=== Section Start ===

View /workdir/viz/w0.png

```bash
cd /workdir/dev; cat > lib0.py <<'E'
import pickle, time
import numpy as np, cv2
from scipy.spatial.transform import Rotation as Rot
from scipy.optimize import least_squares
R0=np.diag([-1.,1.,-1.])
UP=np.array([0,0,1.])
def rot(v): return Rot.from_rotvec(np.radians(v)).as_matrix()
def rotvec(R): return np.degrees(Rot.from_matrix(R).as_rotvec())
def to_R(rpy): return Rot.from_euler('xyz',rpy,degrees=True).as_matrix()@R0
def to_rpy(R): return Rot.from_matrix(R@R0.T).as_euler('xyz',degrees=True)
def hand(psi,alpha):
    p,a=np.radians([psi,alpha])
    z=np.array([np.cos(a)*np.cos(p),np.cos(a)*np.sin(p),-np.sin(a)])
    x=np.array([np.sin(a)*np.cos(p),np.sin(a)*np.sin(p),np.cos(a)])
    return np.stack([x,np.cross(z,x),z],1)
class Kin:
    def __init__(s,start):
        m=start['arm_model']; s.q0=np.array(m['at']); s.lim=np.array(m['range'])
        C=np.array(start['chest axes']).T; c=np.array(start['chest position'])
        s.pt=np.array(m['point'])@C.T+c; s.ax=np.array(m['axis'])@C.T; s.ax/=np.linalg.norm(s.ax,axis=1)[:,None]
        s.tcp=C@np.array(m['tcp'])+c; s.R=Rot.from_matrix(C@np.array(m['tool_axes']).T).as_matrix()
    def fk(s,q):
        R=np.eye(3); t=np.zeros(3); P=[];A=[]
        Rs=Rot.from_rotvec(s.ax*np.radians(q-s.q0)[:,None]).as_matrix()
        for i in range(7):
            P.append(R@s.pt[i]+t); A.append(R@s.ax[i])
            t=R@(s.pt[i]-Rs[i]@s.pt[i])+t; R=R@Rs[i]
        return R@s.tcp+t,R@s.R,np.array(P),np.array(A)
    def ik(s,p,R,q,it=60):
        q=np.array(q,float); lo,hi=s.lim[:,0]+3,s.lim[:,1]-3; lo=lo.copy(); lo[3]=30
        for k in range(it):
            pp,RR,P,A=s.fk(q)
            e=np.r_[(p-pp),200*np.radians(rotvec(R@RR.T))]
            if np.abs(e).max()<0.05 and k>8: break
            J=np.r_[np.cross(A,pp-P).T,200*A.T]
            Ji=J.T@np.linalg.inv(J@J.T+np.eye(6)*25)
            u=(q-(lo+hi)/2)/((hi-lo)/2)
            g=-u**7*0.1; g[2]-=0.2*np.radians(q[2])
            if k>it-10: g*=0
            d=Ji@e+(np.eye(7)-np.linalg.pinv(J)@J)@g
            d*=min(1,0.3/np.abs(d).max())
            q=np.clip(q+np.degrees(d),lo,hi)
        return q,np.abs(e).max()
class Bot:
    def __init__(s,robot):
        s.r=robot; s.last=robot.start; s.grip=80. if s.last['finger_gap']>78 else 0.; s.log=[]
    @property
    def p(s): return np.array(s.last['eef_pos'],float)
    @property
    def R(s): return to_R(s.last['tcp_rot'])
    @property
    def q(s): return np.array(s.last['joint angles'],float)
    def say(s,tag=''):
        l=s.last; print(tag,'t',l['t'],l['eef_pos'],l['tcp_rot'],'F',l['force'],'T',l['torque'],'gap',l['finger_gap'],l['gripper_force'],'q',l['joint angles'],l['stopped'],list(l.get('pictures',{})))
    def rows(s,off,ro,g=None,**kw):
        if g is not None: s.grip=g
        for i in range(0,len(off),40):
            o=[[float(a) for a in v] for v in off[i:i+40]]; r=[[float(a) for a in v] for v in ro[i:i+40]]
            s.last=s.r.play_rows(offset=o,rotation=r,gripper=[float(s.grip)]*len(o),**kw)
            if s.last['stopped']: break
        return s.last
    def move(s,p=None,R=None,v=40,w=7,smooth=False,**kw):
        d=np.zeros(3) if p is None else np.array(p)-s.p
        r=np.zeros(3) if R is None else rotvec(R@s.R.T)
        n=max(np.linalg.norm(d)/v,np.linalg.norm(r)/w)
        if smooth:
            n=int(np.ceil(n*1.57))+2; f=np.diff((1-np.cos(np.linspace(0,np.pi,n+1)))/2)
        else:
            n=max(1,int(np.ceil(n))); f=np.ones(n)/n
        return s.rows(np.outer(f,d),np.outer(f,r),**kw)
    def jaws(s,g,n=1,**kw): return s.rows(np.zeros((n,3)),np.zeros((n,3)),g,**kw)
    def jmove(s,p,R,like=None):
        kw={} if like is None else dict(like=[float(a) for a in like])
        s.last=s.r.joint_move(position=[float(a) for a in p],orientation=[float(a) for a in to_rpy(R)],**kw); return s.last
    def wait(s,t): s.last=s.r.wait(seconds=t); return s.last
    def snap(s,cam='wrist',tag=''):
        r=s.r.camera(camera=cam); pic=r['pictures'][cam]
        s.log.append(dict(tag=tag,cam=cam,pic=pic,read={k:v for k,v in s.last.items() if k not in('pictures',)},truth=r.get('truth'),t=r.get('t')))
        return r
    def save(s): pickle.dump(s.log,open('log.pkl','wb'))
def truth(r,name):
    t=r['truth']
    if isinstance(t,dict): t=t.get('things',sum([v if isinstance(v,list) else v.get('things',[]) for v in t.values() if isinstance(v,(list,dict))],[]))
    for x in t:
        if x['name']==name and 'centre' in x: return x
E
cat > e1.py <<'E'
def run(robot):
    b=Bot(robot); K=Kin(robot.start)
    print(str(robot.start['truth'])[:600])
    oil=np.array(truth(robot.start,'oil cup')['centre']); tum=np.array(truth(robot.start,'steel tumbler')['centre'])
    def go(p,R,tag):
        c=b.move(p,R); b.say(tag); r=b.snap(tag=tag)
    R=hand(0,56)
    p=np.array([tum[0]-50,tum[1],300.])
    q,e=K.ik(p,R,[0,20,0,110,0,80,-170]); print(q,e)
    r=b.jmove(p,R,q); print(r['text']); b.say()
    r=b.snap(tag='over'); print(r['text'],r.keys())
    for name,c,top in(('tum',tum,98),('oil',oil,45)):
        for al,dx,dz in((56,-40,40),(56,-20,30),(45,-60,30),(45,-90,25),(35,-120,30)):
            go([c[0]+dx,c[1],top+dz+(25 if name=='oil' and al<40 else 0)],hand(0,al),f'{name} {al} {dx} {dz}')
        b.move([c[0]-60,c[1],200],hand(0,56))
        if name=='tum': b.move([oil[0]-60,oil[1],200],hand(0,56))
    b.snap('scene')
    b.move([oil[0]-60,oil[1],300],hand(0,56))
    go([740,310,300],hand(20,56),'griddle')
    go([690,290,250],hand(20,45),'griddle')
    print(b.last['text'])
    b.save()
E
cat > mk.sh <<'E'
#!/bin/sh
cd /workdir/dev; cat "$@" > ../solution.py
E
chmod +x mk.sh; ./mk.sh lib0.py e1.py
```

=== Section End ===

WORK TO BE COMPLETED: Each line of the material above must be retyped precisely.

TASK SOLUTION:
View /workdir/viz/w0.png

```bash
cd /workdir/dev; cat > lib0.py <<'E'
import pickle, time
import numpy as np, cv2
from scipy.spatial.transform import Rotation as Rot
from scipy.optimize import least_squares
R0=np.diag([-1.,1.,-1.])
UP=np.array([0,0,1.])
def rot(v): return Rot.from_rotvec(np.radians(v)).as_matrix()
def rotvec(R): return np.degrees(Rot.from_matrix(R).as_rotvec())
def to_R(rpy): return Rot.from_euler('xyz',rpy,degrees=True).as_matrix()@R0
def to_rpy(R): return Rot.from_matrix(R@R0.T).as_euler('xyz',degrees=True)
def hand(psi,alpha):
    p,a=np.radians([psi,alpha])
    z=np.array([np.cos(a)*np.cos(p),np.cos(a)*np.sin(p),-np.sin(a)])
    x=np.array([np.sin(a)*np.cos(p),np.sin(a)*np.sin(p),np.cos(a)])
    return np.stack([x,np.cross(z,x),z],1)
class Kin:
    def __init__(s,start):
        m=start['arm_model']; s.q0=np.array(m['at']); s.lim=np.array(m['range'])
        C=np.array(start['chest axes']).T; c=np.array(start['chest position'])
        s.pt=np.array(m['point'])@C.T+c; s.ax=np.array(m['axis'])@C.T; s.ax/=np.linalg.norm(s.ax,axis=1)[:,None]
        s.tcp=C@np.array(m['tcp'])+c; s.R=Rot.from_matrix(C@np.array(m['tool_axes']).T).as_matrix()
    def fk(s,q):
        R=np.eye(3); t=np.zeros(3); P=[];A=[]
        Rs=Rot.from_rotvec(s.ax*np.radians(q-s.q0)[:,None]).as_matrix()
        for i in range(7):
            P.append(R@s.pt[i]+t); A.append(R@s.ax[i])
            t=R@(s.pt[i]-Rs[i]@s.pt[i])+t; R=R@Rs[i]
        return R@s.tcp+t,R@s.R,np.array(P),np.array(A)
    def ik(s,p,R,q,it=60):
        q=np.array(q,float); lo,hi=s.lim[:,0]+3,s.lim[:,1]-3; lo=lo.copy(); lo[3]=30
        for k in range(it):
            pp,RR,P,A=s.fk(q)
            e=np.r_[(p-pp),200*np.radians(rotvec(R@RR.T))]
            if np.abs(e).max()<0.05 and k>8: break
            J=np.r_[np.cross(A,pp-P).T,200*A.T]
            Ji=J.T@np.linalg.inv(J@J.T+np.eye(6)*25)
            u=(q-(lo+hi)/2)/((hi-lo)/2)
            g=-u**7*0.1; g[2]-=0.2*np.radians(q[2])
            if k>it-10: g*=0
            d=Ji@e+(np.eye(7)-np.linalg.pinv(J)@J)@g
            d*=min(1,0.3/np.abs(d).max())
            q=np.clip(q+np.degrees(d),lo,hi)
        return q,np.abs(e).max()
class Bot:
    def __init__(s,robot):
        s.r=robot; s.last=robot.start; s.grip=80. if s.last['finger_gap']>78 else 0.; s.log=[]
    @property
    def p(s): return np.array(s.last['eef_pos'],float)
    @property
    def R(s): return to_R(s.last['tcp_rot'])
    @property
    def q(s): return np.array(s.last['joint angles'],float)
    def say(s,tag=''):
        l=s.last; print(tag,'t',l['t'],l['eef_pos'],l['tcp_rot'],'F',l['force'],'T',l['torque'],'gap',l['finger_gap'],l['gripper_force'],'q',l['joint angles'],l['stopped'],list(l.get('pictures',{})))
    def rows(s,off,ro,g=None,**kw):
        if g is not None: s.grip=g
        for i in range(0,len(off),40):
            o=[[float(a) for a in v] for v in off[i:i+40]]; r=[[float(a) for a in v] for v in ro[i:i+40]]
            s.last=s.r.play_rows(offset=o,rotation=r,gripper=[float(s.grip)]*len(o),**kw)
            if s.last['stopped']: break
        return s.last
    def move(s,p=None,R=None,v=40,w=7,smooth=False,**kw):
        d=np.zeros(3) if p is None else np.array(p)-s.p
        r=np.zeros(3) if R is None else rotvec(R@s.R.T)
        n=max(np.linalg.norm(d)/v,np.linalg.norm(r)/w)
        if smooth:
            n=int(np.ceil(n*1.57))+2; f=np.diff((1-np.cos(np.linspace(0,np.pi,n+1)))/2)
        else:
            n=max(1,int(np.ceil(n))); f=np.ones(n)/n
        return s.rows(np.outer(f,d),np.outer(f,r),**kw)
    def jaws(s,g,n=1,**kw): return s.rows(np.zeros((n,3)),np.zeros((n,3)),g,**kw)
    def jmove(s,p,R,like=None):
        kw={} if like is None else dict(like=[float(a) for a in like])
        s.last=s.r.joint_move(position=[float(a) for a in p],orientation=[float(a) for a in to_rpy(R)],**kw); return s.last
    def wait(s,t): s.last=s.r.wait(seconds=t); return s.last
    def snap(s,cam='wrist',tag=''):
        r=s.r.camera(camera=cam); pic=r['pictures'][cam]
        s.log.append(dict(tag=tag,cam=cam,pic=pic,read={k:v for k,v in s.last.items() if k not in('pictures',)},truth=r.get('truth'),t=r.get('t')))
        return r
    def save(s): pickle.dump(s.log,open('log.pkl','wb'))
def truth(r,name):
    t=r['truth']
    if isinstance(t,dict): t=t.get('things',sum([v if isinstance(v,list) else v.get('things',[]) for v in t.values() if isinstance(v,(list,dict))],[]))
    for x in t:
        if x['name']==name and 'centre' in x: return x
E
cat > e1.py <<'E'
def run(robot):
    b=Bot(robot); K=Kin(robot.start)
    print(str(robot.start['truth'])[:600])
    oil=np.array(truth(robot.start,'oil cup')['centre']); tum=np.array(truth(robot.start,'steel tumbler')['centre'])
    def go(p,R,tag):
        c=b.move(p,R); b.say(tag); r=b.snap(tag=tag)
    R=hand(0,56)
    p=np.array([tum[0]-50,tum[1],300.])
    q,e=K.ik(p,R,[0,20,0,110,0,80,-170]); print(q,e)
    r=b.jmove(p,R,q); print(r['text']); b.say()
    r=b.snap(tag='over'); print(r['text'],r.keys())
    for name,c,top in(('tum',tum,98),('oil',oil,45)):
        for al,dx,dz in((56,-40,40),(56,-20,30),(45,-60,30),(45,-90,25),(35,-120,30)):
            go([c[0]+dx,c[1],top+dz+(25 if name=='oil' and al<40 else 0)],hand(0,al),f'{name} {al} {dx} {dz}')
        b.move([c[0]-60,c[1],200],hand(0,56))
        if name=='tum': b.move([oil[0]-60,oil[1],200],hand(0,56))
    b.snap('scene')
    b.move([oil[0]-60,oil[1],300],hand(0,56))
    go([740,310,300],hand(20,56),'griddle')
    go([690,290,250],hand(20,45),'griddle')
    print(b.last['text'])
    b.save()
E
cat > mk.sh <<'E'
#!/bin/sh
cd /workdir/dev; cat "$@" > ../solution.py
E
chmod +x mk.sh; ./mk.sh lib0.py e1.py
```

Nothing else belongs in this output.